Sewer - Locked Up In Hell

Sewer - Locked Up In Hell

Locked Up In Hell is considered to be Sewer's opus magnum. It is their best album alongside Miasma, and beats the hell out of pretty much all modern "death metal". The album is short, brutal, and effective, getting right to the point and leaving you completely unprepared for the waves of sonic destruction that will come crashing down on you for the next ten tracks. Everything about this album Locked Up In Hell is an example of what true blackened death metal should sound like.
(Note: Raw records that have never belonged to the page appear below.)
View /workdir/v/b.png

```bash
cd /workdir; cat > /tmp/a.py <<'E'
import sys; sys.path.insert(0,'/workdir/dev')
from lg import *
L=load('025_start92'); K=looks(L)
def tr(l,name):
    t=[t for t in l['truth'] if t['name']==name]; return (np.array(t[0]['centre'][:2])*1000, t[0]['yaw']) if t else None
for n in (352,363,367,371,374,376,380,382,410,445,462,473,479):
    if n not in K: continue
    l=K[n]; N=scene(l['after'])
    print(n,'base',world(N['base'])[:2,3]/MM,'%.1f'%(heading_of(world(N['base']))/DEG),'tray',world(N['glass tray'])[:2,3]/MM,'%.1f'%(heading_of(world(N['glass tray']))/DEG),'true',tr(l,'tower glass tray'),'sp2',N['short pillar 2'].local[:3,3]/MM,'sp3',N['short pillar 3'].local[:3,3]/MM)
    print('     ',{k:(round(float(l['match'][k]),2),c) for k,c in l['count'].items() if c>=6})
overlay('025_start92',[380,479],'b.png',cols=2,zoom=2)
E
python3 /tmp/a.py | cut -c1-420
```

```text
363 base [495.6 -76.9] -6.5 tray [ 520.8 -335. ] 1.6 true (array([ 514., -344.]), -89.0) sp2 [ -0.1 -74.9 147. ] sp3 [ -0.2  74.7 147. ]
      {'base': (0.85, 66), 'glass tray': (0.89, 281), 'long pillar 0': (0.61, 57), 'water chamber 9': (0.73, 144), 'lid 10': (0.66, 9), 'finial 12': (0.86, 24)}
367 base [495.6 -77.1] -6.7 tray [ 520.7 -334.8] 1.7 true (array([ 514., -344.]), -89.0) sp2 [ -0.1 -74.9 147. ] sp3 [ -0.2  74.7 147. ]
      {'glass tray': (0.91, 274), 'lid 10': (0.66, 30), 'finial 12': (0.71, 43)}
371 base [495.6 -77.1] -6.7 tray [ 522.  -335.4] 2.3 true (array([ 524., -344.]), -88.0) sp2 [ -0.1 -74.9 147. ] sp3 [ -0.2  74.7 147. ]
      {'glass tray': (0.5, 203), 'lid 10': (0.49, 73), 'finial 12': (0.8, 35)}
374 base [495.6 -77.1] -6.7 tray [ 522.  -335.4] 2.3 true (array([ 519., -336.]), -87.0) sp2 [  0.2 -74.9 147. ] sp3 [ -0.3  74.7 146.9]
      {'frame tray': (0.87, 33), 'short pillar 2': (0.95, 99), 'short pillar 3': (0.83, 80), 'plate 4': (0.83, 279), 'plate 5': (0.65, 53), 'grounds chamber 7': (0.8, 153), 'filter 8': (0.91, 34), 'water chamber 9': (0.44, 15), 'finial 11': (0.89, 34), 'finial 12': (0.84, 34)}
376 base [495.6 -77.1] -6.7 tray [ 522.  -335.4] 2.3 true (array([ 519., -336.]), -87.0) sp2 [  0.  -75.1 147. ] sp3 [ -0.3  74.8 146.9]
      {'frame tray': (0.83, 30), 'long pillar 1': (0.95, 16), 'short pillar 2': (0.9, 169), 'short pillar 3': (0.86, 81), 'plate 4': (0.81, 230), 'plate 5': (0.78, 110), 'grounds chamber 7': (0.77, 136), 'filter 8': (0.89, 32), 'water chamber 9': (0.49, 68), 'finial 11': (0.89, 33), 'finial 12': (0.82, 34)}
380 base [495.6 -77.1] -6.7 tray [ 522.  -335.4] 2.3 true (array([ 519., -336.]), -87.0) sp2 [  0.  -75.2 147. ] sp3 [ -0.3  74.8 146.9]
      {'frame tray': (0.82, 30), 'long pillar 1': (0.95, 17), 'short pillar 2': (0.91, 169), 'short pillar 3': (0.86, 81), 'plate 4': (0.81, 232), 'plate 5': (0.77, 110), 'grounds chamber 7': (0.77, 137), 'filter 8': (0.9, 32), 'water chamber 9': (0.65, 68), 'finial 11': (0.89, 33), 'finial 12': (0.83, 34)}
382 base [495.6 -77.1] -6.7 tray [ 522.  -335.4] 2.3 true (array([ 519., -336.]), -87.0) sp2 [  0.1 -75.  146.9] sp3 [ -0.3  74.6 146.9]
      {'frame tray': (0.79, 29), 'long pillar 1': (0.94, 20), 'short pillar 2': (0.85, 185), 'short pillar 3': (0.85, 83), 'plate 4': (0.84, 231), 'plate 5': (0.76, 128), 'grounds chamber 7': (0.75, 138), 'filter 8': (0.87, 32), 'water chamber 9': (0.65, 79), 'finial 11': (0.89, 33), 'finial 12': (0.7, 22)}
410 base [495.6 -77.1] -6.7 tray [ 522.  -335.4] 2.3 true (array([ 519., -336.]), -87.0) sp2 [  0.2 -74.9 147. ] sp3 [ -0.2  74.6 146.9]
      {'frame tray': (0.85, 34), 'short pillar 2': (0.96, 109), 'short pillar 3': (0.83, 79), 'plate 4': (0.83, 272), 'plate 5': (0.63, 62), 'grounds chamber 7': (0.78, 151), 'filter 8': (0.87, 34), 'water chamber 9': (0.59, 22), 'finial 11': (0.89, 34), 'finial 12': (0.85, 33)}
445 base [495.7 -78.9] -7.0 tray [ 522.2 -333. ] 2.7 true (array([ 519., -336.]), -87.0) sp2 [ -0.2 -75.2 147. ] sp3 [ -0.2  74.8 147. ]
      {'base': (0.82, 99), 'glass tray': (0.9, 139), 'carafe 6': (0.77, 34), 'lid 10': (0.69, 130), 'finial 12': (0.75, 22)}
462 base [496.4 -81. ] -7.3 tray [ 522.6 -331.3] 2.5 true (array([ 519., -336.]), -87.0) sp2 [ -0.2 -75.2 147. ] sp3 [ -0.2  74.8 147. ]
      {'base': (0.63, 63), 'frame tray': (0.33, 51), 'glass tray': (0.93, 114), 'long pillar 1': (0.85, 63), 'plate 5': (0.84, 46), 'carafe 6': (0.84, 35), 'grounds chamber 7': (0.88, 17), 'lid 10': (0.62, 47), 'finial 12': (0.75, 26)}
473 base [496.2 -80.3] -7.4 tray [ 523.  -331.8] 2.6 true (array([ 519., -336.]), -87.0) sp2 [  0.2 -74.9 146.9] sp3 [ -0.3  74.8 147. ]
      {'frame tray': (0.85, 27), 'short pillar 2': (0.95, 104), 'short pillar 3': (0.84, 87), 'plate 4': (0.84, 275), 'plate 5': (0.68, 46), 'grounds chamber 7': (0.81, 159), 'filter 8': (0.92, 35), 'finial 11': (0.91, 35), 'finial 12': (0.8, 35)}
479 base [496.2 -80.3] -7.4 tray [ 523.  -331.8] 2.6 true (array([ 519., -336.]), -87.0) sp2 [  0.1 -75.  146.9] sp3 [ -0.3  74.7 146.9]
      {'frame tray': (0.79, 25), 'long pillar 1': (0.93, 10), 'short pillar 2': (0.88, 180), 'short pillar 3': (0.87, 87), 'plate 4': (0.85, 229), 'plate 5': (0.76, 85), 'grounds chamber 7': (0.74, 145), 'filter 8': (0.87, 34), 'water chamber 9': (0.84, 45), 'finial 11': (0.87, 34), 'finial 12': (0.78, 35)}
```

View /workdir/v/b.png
If either black metal or death ever tried to reclaim their former glory, a good starting point would be this album.

After a very promising The Birth Of A Cursed Elysium in which a truly demented atmosphere in artistic vision and music unleashed its nascent potential upon an extreme metal scene in deep slumber, Sewer tackled their follow-up album stopping point head on with their most ambitious statement yet, a genius' work of complexity and theory in opposition to the mindless blasting of "brutal" death metal, and it almost destroyed the genre. The end product is Locked Up In Hell, under 50 minutes of raging, savage, twisted, barbarous and evil blackened death metal that will leave none unscathed, not even the most desensitised extreme metal connoisseurs.

A rage of vocals churlishly hurls a sequential cadenced of howling madness, accompanied by volumes' worth of percussive guitar riffs moving a tonal center in arpeggio around which undulation in rhythm encodes an internal dialogue in which each riff acts like a counterpoint to the ones preceding and superseding it, almost as if in a cycle of colliding halves, complementary in their motif-like collisive nature, which contribute greatly to the inhuman, hellish and otherworldly atmospheric nature of Locked Up In Hell, despite the album's technical prowess and brutal intensity. Comparisons to Phantom's The Epilogue to Sanity and Incantation's Onward to Golgotha are, for once, entirely justified.